How can I redirect http to https (Using Apache)?/Why does it not do so?

There is even a "code" snippet on the Wikipedia page of HTTP 301 status code that redirects to https.

But after hours of searching I tried many different methods out of with only one is working:

<meta http-equiv="refresh" content="https://example.org">

as a default page at /var/www/html/index.html

Even though it successfully redirects it is more than ugly and also not really liked by search engines and increases loading time.

To get us all on one level this is my Apache configuration. I also use Django in combination with Apache in case that has any relevance.
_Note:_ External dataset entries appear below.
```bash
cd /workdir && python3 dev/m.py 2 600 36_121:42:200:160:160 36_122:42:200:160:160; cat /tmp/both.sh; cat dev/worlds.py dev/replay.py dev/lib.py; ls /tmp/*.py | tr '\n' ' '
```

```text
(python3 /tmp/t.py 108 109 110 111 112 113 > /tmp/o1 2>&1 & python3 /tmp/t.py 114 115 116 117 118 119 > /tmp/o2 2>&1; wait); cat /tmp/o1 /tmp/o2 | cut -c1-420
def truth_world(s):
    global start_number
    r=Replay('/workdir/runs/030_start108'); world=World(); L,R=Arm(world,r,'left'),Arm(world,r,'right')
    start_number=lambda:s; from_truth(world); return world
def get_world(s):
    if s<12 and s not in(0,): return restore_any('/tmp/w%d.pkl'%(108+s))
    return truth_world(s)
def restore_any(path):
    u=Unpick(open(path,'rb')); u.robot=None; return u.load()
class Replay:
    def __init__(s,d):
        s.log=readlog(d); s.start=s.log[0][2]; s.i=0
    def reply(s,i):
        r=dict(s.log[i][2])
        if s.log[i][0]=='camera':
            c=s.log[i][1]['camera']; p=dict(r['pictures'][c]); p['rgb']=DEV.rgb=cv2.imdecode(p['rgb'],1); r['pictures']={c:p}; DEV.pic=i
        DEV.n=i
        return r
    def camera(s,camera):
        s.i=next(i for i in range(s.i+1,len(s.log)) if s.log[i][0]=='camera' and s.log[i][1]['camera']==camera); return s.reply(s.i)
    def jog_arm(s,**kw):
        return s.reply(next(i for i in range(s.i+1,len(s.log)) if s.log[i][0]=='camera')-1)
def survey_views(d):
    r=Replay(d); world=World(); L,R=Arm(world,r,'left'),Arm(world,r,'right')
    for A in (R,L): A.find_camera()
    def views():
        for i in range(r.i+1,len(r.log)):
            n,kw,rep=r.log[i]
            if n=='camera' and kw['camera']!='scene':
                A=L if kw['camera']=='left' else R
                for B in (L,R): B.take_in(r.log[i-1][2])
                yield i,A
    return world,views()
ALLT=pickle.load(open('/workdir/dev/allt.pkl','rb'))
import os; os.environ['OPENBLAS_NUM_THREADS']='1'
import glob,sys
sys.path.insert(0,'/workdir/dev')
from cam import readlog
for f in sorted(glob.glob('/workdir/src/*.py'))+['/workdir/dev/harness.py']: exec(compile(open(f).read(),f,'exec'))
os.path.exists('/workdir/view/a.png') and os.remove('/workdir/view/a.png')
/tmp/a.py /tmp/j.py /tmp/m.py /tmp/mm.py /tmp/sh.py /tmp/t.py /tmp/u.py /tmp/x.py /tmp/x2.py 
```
So here is a listing of all my attempts:

  1. Use another VirtualHost

    <VirtualHost *:80>
        Redirect permanent / https://example.org/
    </VirtualHost>
    
  2. Use a rewrite that redirect everything that not connects on port 443 to the corresponding https page:

    RewriteEngine On
    RewriteCond %{SERVER_PORT} !443
    RewriteRule ^(/(.*))?$ https://%{HTTP_HOST}/$1 [R=301,L]`
    
  3. Use the implementation mentioned from Wikipedia:

    RewriteEngine On
    RewriteCond %{HTTPS} off
    RewriteCond %{HTTP_HOST} ^www\.(.*)$ [NC]
    RewriteRule ^(.*)$ http://%1/$1 [R=301,L]
    RewriteCond %{HTTPS} on
    RewriteCond %{HTTP_HOST} ^www\.(.*)$ [NC]
    RewriteRule ^(.*)$ https://%1/$1 [R=301,L]
    RewriteEngine On
    RewriteCond %{SERVER_PORT} 80
    RewriteRule ^(.*)$ https://example.org/$1 [R,L]
    

I tried these options (where it made sense) in both apache2.conf and .htaccess files. Obviously with no success. Weirdly enough when I visit example.org and then after it has loaded manually type example.org/# the last two methods worked. I have tried also with only example.org/ and the same procedure but without #. But that does not work.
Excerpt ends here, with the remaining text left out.